Further clarifying the downsizing, it was described as helping Tehran “avoid being pulled into the Israel-Gaza War,” but that the change would not impact IRGC operations. IRGC will in fact reportedly rely more on its allied Shi’ite militias in the area, managing the operations remotely, primarily with the help of Hezbollah. Moreover, following the drone attack that killed three American soldiers stationed in Jordan, blamed on Iranian-backed militias in Iraq, tensions reached higher between the US and Iran.

The report concluded that an intelligence breach, possibly in the Syrian security forces, was to blame for the precise alleged Israeli strikes of January 21 in which five members of the Guards were killed, including a general who ran intelligence for the Quds Force, and a building in Damascus was completely flattened. Additionally, it reiterated that the operations were not over, but a new recruitment drive from Afghanistan and Pakistan was underway for fighters to deploy in Syria.

 

In Yemen: On the Red Sea front, on Saturday, the United States and Britain hit dozens of Houthi targets in response to repeated pirate attacks on shipping by the Iran-backed group.

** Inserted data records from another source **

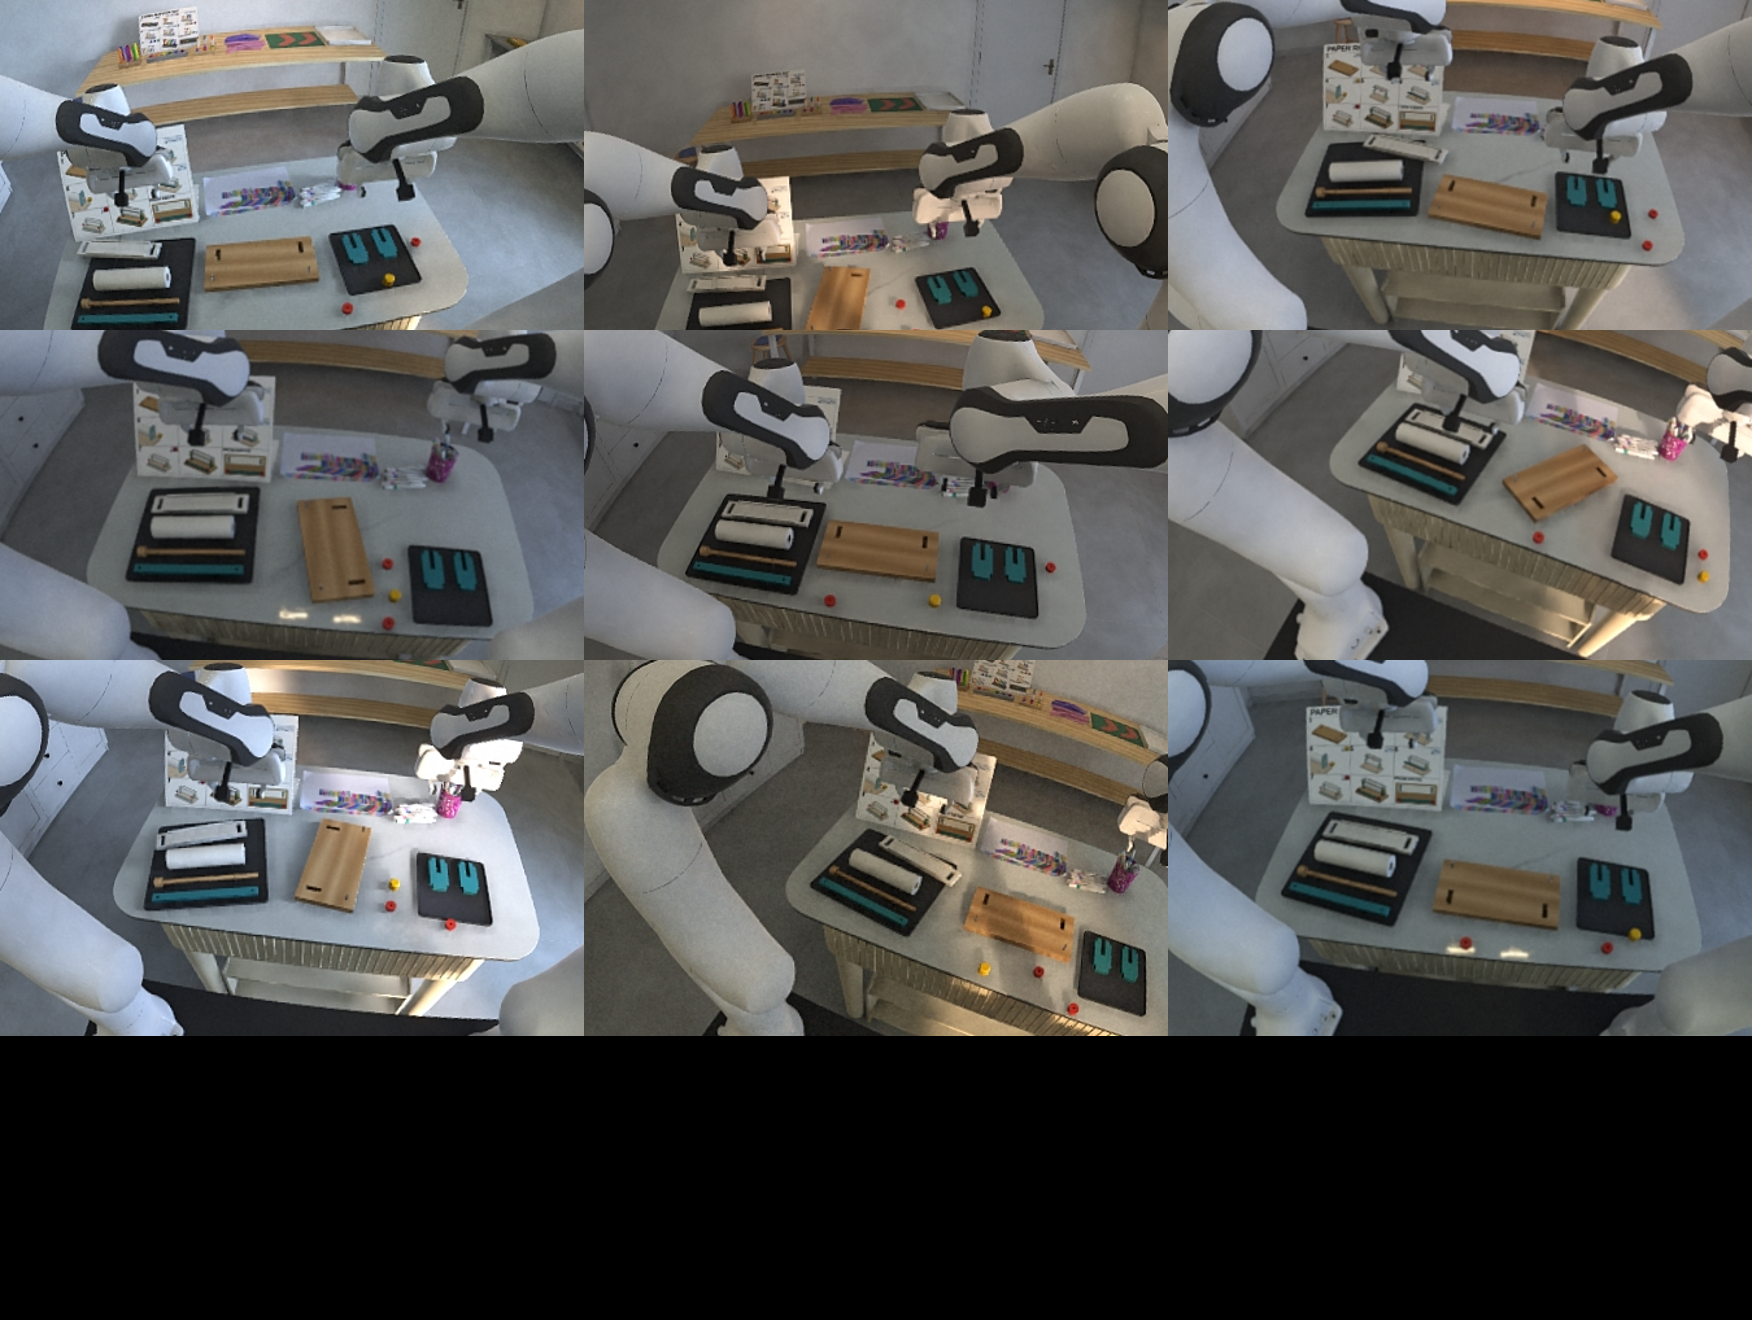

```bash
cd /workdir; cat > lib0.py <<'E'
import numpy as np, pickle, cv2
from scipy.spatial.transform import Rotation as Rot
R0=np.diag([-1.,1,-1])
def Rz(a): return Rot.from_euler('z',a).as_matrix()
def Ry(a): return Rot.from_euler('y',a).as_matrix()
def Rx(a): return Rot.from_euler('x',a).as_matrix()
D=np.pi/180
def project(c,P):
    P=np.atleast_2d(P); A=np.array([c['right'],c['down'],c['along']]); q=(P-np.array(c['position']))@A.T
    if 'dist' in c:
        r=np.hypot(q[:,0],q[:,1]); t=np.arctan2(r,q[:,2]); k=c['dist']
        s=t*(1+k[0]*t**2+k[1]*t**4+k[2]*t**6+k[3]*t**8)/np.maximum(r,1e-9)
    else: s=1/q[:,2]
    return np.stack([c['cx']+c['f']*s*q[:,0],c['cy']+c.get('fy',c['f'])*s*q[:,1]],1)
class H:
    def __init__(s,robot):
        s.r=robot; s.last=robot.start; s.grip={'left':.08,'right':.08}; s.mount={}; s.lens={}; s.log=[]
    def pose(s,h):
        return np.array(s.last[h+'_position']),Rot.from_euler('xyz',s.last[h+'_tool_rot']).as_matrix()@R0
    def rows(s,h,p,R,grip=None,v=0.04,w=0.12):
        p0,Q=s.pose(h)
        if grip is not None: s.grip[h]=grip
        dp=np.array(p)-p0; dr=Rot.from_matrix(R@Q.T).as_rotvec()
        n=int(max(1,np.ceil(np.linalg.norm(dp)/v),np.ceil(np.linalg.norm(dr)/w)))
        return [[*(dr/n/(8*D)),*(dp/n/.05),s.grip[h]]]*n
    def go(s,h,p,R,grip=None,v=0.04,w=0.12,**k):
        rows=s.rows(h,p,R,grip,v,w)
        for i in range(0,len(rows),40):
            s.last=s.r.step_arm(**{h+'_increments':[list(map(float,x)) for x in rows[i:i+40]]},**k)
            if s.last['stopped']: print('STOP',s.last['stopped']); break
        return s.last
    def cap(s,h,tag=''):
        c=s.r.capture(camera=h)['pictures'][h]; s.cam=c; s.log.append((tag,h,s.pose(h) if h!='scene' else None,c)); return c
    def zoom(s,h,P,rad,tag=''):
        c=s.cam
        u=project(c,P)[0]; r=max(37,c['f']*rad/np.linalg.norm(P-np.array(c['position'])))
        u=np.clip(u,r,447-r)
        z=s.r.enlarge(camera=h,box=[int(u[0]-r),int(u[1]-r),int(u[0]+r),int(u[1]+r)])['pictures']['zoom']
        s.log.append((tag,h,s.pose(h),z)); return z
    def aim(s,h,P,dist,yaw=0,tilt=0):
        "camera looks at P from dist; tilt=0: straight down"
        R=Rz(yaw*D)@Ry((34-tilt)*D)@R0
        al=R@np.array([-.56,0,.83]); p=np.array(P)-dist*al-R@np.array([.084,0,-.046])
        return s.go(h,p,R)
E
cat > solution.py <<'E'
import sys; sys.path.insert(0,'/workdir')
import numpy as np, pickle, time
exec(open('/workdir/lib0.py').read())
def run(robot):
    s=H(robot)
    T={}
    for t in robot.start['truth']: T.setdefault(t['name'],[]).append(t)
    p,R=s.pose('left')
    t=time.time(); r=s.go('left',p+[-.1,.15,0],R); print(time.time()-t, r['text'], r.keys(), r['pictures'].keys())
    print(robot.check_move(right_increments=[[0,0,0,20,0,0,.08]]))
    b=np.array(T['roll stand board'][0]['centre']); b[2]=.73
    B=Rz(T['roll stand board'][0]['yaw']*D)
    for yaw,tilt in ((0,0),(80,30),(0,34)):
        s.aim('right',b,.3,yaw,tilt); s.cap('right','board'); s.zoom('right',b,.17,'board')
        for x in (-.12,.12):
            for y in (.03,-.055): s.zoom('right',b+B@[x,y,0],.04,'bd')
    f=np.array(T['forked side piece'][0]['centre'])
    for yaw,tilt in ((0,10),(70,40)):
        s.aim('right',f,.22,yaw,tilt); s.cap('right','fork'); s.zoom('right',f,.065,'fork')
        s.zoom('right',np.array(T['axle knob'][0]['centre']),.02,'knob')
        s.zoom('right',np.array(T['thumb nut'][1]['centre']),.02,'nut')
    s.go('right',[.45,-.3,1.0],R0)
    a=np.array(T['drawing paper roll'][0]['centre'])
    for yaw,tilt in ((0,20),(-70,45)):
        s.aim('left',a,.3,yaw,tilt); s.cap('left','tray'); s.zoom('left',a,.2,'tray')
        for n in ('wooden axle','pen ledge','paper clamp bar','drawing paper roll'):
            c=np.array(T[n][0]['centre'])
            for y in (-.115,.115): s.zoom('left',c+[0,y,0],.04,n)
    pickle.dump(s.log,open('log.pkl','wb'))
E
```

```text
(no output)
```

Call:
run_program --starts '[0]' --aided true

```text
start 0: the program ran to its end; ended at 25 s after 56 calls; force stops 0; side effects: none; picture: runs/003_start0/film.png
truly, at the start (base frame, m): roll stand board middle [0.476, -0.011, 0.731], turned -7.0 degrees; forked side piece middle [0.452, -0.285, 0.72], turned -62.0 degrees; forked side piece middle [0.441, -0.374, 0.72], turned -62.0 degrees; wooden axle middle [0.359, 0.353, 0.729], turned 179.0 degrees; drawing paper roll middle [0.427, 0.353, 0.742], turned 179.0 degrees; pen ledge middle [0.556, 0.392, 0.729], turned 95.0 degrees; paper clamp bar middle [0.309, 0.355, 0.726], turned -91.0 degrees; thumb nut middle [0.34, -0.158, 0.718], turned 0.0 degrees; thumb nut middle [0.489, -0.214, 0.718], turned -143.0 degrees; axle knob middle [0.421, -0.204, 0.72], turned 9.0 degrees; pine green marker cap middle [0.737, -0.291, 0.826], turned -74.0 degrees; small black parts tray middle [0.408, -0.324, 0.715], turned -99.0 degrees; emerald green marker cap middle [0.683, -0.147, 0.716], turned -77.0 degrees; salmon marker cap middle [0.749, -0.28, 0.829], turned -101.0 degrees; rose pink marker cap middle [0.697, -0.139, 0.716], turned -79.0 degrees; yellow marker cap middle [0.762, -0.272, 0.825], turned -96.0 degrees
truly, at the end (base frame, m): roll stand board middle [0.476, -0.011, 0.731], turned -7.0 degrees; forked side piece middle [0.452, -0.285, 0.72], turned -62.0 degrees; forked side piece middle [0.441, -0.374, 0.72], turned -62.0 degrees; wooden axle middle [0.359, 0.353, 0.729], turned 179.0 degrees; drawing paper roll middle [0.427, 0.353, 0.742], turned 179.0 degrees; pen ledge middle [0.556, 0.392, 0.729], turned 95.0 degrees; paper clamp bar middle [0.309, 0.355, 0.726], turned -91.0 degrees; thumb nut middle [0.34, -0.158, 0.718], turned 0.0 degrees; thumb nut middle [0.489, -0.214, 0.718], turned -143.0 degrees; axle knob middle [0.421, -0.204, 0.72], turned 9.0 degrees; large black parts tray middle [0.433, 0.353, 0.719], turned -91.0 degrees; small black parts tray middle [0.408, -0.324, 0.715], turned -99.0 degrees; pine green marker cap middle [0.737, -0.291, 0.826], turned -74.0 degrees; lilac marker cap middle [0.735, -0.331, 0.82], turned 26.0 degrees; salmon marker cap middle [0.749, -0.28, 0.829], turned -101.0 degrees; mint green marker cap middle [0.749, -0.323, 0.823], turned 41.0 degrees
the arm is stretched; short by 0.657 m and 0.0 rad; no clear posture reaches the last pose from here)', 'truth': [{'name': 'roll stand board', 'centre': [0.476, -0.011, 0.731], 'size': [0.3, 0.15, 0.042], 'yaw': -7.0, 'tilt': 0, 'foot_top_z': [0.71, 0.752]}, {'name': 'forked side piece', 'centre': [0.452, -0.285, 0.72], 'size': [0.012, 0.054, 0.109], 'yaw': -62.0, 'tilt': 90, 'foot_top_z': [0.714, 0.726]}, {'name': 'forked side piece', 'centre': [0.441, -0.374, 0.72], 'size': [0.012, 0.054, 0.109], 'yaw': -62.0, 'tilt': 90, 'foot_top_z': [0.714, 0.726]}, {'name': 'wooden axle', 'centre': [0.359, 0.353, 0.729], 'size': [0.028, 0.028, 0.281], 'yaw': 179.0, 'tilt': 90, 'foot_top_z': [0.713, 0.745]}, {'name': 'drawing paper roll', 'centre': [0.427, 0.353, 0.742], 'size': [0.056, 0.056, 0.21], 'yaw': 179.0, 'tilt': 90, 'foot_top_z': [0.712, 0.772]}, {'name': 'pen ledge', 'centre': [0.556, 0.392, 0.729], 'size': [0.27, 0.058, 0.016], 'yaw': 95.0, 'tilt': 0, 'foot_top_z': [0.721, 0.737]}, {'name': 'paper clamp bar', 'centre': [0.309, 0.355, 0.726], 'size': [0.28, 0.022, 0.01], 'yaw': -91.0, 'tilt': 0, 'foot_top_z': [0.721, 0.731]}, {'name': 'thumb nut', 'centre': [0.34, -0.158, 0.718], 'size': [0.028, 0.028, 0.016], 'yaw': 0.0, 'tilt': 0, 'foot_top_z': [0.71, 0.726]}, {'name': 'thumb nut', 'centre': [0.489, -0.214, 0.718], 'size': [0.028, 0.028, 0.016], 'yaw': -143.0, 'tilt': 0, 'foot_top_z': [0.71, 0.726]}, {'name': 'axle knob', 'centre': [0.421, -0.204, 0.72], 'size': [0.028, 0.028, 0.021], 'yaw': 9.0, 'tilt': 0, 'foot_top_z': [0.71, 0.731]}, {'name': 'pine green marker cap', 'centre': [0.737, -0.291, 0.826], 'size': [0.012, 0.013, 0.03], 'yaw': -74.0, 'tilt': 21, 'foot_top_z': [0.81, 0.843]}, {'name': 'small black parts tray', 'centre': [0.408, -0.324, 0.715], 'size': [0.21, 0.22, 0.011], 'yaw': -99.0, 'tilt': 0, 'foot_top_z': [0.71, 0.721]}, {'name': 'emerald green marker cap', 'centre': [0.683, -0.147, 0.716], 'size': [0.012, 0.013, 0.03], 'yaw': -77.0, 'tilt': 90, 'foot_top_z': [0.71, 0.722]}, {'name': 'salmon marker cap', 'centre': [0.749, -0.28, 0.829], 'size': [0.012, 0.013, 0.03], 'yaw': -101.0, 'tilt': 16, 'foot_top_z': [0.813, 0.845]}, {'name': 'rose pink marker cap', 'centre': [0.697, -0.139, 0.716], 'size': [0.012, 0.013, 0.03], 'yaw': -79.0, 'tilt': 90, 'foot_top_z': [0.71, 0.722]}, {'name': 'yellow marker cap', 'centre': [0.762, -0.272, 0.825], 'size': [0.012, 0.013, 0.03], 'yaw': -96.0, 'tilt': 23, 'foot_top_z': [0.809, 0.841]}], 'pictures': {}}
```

Coming the day after the beginning of US retaliation in Syria in Iraq, Saturday’s strikes hit “36 Houthi targets across 13 locations in Yemen in response to the Houthis’ continued attacks against international and commercial shipping as well as naval vessels transiting the Red Sea,” the United States, Britain and other countries that provided support for the operation said in a statement, marking the third time that British and American forces have jointly targeted the Yemeni group.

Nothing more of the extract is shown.